In that moment, the curtain is drawn back to reveal Hamish, his uncle and Father behind him. Papa leaves the room, and shuts the curtain behind us.

We don't say much; words often escape us.

But I never mind.

Chapter 3- Moran

We drop off Hamish and Sabrina at a small house by the shore. It's fully stocked with everything they might need. I'm not worried for them; Sabrina was always an independent person. I'm more worried about James. He's been so quiet since last night. He barely spoke to me when I gave him his coffee this morning, and when he was speaking with Holmes it was hushed and rushed. If he still has the same agreement with Mycroft that was set back in finishing school, this should be a seamless transition for these kids.

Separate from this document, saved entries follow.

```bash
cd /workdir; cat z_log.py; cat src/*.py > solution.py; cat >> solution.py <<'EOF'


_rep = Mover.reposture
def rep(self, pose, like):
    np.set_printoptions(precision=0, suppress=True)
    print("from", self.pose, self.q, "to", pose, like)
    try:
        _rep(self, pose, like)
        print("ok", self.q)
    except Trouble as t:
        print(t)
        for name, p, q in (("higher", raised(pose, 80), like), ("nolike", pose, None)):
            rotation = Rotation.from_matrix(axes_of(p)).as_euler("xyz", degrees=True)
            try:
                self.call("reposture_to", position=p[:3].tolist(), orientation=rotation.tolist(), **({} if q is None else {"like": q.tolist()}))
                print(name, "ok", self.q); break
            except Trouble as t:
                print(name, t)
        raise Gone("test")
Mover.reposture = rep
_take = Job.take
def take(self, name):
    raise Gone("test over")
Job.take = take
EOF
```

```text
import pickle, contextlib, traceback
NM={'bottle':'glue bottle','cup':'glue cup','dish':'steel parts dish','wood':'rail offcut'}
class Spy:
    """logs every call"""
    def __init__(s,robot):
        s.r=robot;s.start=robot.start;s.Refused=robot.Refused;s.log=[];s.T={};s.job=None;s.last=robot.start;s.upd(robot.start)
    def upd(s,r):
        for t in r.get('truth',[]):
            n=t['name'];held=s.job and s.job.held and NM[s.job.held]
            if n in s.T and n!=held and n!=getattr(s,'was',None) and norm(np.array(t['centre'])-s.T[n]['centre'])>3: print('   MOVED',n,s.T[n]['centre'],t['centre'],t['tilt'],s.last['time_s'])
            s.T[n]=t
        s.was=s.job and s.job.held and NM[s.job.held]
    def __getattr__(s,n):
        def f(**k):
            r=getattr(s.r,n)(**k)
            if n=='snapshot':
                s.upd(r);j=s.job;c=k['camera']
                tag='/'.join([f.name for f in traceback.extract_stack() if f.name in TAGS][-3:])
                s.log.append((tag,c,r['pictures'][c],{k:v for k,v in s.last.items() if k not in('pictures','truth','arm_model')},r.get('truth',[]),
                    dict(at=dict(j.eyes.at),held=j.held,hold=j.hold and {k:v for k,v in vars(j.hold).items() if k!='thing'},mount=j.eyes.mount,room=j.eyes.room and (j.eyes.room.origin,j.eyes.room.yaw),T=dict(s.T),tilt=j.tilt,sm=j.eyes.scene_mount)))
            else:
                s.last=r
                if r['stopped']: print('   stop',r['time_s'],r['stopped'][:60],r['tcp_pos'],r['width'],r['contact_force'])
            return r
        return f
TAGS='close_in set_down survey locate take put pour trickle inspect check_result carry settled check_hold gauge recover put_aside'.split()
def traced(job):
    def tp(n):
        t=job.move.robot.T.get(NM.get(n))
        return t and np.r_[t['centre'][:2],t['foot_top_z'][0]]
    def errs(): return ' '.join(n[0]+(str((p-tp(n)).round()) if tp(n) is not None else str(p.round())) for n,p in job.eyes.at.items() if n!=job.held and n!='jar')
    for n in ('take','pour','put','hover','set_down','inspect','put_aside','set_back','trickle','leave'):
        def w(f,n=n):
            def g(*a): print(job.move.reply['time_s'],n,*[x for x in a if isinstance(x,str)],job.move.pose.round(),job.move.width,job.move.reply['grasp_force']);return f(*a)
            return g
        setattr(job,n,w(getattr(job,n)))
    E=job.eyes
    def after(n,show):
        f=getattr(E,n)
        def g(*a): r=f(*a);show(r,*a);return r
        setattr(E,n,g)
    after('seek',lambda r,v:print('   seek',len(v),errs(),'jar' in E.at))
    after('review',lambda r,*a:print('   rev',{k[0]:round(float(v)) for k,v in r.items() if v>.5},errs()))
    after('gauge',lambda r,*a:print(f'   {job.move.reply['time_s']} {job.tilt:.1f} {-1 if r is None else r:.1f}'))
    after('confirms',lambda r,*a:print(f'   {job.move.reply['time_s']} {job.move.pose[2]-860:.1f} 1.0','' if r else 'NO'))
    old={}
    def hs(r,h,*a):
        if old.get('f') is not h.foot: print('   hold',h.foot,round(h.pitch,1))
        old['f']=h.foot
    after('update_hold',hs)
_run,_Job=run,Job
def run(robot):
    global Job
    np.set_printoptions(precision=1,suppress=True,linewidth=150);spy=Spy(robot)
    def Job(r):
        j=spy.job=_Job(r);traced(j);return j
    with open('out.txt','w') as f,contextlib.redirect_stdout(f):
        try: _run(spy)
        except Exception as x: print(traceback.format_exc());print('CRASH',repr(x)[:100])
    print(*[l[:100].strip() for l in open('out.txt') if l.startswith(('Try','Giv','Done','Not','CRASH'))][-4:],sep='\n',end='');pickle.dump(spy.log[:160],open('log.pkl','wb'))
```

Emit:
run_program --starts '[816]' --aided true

As we're flying back to London, I lean over to Jim and quietly ask him. "Jim? You okay?"

He has a look of confusion on his face. "So you told Sabrina everything that might push her away from Hamish? And it still didn't work?"

"I'm afraid so."

"Then what else can be done to pull them away from each other?"

"Well, what if we don't do any of the pulling, but let them slowly fall apart instead?"

"Tiger, are you getting smarter?" Jim breaks a smile. "I like it. I think it's time for our daughter's criminal daybieu."

Chapter 4- John

It's been a year.

I can't help but think about what happened every day. Was there something I could have done, something I could have said to make it all better for him?

Of course not. His world ended before I even got to the door.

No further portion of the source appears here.